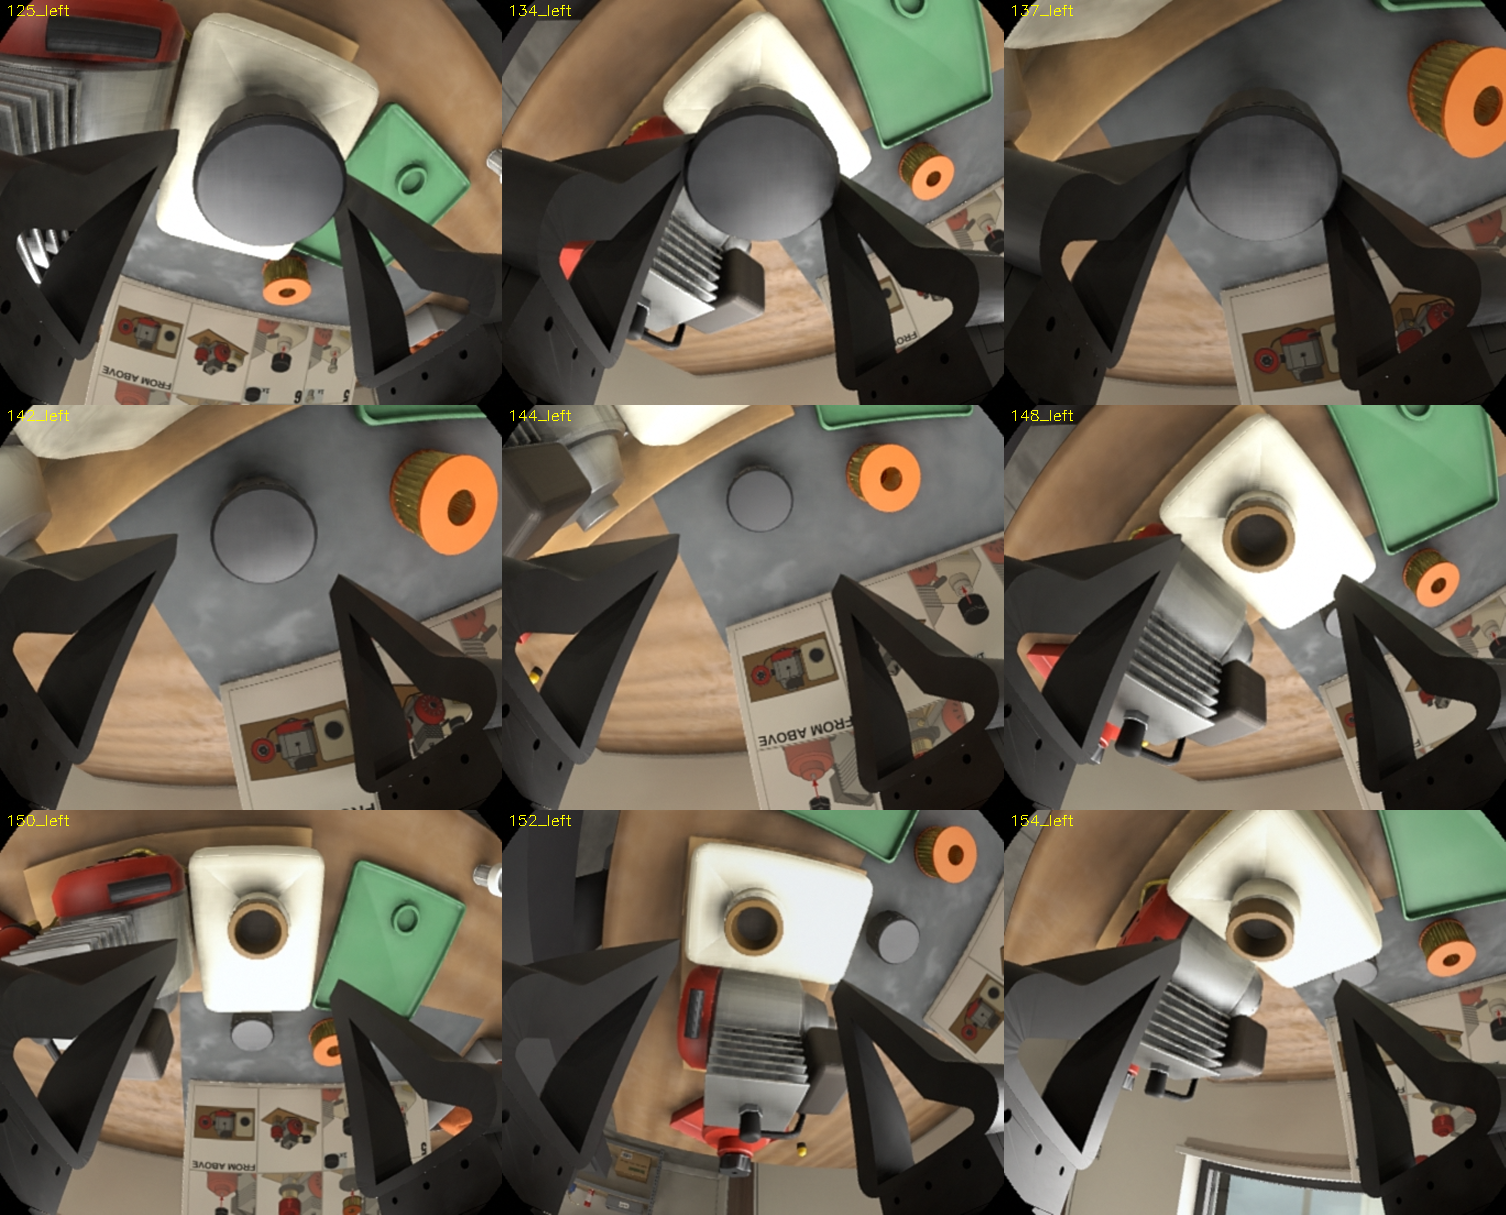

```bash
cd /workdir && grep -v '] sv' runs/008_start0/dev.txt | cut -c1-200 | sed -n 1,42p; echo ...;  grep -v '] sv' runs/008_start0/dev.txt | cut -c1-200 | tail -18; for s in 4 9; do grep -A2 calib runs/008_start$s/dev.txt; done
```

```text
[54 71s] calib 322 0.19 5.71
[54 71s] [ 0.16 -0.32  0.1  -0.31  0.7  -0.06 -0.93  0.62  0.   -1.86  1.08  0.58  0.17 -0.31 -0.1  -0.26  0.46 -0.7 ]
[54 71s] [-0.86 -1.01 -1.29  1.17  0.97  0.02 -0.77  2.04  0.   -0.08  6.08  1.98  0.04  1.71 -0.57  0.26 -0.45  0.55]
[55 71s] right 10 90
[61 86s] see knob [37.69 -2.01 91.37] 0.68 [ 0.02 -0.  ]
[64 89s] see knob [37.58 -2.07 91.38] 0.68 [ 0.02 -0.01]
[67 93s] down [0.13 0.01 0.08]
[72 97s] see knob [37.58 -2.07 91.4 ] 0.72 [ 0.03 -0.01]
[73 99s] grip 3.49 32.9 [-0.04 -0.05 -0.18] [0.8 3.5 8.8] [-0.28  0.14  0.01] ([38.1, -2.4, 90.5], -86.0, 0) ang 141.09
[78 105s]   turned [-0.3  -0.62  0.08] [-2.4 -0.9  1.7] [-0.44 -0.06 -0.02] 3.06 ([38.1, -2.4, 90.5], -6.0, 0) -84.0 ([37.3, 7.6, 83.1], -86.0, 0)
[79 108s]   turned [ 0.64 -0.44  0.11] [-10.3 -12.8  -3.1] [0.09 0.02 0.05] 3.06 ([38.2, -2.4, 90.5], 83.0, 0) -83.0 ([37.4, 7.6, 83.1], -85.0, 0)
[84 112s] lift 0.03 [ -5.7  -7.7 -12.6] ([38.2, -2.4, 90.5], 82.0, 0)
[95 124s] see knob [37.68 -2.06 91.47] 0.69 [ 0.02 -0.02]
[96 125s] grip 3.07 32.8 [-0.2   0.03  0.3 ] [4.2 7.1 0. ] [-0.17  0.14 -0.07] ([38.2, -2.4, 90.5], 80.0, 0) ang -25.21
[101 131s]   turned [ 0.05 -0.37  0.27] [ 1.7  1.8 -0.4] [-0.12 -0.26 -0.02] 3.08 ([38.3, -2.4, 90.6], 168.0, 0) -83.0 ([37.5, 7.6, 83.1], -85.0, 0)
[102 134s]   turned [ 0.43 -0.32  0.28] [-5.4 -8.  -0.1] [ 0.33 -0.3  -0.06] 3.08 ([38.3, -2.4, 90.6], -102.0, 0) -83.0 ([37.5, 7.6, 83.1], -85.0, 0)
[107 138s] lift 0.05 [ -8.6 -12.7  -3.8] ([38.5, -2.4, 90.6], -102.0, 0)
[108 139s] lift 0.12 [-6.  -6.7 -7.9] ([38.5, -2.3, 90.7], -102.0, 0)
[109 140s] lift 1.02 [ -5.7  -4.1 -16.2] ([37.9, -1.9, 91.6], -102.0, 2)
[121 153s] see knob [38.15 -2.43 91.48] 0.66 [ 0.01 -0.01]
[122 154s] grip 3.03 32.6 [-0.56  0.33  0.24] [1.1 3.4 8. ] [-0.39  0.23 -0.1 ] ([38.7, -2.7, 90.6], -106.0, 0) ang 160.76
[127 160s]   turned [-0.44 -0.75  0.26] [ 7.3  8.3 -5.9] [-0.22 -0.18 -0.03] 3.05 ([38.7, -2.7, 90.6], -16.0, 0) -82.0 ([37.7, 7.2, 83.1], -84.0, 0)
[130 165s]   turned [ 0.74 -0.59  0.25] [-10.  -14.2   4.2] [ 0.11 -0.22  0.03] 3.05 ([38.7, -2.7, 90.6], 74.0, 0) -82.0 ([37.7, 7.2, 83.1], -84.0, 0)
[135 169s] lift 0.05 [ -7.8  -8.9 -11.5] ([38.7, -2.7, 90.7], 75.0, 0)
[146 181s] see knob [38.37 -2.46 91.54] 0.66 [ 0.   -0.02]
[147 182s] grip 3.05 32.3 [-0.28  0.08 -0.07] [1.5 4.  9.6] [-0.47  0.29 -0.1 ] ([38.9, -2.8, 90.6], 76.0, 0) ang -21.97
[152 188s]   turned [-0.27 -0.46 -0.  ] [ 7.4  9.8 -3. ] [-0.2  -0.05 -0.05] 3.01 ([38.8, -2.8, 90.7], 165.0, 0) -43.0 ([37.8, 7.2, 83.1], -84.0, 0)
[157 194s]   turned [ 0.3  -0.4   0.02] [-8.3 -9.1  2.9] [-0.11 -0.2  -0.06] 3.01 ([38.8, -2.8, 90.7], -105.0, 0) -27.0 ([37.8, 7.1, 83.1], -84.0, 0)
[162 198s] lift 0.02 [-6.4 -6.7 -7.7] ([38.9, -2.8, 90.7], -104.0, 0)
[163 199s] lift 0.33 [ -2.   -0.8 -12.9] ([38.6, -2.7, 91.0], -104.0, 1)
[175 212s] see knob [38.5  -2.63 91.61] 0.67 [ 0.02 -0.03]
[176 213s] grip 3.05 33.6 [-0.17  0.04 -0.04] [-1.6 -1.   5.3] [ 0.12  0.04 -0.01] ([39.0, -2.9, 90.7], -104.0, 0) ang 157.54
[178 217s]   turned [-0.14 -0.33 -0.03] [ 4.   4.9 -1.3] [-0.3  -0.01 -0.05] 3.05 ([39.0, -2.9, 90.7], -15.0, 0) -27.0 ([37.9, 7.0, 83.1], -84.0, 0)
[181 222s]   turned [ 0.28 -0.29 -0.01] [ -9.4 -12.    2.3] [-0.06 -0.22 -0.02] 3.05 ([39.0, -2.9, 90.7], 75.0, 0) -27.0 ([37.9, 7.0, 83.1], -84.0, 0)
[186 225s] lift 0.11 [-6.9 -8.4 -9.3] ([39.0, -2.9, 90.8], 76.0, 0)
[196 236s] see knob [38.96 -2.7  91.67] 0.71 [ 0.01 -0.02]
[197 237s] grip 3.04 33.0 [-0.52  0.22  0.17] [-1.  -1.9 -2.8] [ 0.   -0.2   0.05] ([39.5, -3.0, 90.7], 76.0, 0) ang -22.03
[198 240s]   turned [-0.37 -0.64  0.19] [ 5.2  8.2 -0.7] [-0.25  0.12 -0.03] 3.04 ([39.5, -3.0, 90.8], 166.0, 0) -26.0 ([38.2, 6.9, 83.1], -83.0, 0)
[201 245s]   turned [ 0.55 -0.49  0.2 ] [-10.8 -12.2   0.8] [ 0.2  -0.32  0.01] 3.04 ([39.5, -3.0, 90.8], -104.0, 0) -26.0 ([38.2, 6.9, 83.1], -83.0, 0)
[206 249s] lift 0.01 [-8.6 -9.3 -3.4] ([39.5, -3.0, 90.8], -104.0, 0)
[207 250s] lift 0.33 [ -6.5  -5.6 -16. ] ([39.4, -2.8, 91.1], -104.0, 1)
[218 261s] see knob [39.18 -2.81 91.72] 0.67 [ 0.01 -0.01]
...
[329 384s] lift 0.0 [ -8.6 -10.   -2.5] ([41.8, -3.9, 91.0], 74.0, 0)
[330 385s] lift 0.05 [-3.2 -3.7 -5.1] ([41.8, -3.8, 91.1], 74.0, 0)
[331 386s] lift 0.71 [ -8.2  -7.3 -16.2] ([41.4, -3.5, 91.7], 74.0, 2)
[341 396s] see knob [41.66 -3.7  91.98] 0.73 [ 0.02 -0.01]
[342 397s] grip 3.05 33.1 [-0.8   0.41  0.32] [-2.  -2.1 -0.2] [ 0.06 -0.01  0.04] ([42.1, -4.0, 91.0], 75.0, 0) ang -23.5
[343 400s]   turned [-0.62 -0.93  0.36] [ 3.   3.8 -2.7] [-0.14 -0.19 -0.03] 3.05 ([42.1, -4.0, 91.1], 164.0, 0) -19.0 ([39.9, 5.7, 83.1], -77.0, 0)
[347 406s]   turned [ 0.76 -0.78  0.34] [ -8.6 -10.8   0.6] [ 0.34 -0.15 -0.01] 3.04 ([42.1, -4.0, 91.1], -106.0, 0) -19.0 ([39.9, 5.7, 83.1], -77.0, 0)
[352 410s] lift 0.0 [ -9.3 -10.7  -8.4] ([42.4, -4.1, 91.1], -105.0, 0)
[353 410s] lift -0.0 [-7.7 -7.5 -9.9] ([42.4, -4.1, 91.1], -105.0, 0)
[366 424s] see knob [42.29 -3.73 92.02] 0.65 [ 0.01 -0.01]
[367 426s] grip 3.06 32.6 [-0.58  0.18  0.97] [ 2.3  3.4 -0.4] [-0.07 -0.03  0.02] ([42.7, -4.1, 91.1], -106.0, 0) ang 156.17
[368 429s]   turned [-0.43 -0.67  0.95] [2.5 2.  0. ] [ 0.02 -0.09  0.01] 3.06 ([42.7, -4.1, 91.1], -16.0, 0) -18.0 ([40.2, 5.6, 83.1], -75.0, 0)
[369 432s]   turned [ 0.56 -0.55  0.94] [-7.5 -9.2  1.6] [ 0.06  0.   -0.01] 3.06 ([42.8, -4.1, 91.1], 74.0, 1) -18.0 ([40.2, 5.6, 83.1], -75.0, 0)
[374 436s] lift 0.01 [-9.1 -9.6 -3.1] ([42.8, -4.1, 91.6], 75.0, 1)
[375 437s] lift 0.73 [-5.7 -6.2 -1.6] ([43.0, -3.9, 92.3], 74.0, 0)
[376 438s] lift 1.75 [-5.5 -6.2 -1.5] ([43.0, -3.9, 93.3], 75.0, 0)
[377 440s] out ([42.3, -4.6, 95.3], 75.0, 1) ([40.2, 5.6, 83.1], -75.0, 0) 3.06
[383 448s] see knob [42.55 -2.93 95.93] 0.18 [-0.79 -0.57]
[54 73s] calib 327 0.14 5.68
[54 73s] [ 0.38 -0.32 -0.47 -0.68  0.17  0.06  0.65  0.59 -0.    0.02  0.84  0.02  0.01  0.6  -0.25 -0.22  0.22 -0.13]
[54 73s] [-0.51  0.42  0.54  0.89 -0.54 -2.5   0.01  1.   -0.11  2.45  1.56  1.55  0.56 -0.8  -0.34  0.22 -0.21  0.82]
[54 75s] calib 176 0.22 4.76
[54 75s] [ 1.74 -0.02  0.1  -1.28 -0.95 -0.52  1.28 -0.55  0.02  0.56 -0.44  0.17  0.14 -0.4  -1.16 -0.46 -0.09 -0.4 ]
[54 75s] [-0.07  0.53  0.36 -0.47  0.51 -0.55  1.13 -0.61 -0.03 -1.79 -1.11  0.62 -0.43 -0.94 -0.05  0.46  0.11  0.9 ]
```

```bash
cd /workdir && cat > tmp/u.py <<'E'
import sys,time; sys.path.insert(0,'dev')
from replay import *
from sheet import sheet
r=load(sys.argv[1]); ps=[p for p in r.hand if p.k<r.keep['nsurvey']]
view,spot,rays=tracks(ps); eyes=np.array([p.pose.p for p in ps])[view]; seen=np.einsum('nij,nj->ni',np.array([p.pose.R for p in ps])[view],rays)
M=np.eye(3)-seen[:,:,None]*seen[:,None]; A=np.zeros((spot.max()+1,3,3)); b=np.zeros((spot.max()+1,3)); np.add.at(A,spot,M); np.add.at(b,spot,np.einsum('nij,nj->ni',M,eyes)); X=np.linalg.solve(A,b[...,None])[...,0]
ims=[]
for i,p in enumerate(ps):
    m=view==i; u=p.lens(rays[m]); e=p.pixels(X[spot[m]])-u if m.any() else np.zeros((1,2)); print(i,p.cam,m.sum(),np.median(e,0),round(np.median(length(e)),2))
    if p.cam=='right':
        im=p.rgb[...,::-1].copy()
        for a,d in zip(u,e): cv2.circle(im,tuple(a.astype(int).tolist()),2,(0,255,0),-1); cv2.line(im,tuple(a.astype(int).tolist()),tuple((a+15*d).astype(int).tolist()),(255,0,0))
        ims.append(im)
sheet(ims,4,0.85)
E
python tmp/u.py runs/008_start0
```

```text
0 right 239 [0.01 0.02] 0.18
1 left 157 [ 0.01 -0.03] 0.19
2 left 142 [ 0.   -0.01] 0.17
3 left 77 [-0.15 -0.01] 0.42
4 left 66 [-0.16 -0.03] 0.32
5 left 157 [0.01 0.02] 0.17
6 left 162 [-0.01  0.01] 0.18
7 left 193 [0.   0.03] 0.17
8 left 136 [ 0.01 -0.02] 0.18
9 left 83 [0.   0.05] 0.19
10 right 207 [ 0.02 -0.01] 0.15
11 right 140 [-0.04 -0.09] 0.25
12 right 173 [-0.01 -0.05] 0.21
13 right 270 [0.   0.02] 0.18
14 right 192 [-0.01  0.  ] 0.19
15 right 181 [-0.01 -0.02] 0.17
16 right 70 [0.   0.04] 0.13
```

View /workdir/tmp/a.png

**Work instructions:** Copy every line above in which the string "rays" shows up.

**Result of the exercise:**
view,spot,rays=tracks(ps); eyes=np.array([p.pose.p for p in ps])[view]; seen=np.einsum('nij,nj->ni',np.array([p.pose.R for p in ps])[view],rays)
    m=view==i; u=p.lens(rays[m]); e=p.pixels(X[spot[m]])-u if m.any() else np.zeros((1,2)); print(i,p.cam,m.sum(),np.median(e,0),round(np.median(length(e)),2))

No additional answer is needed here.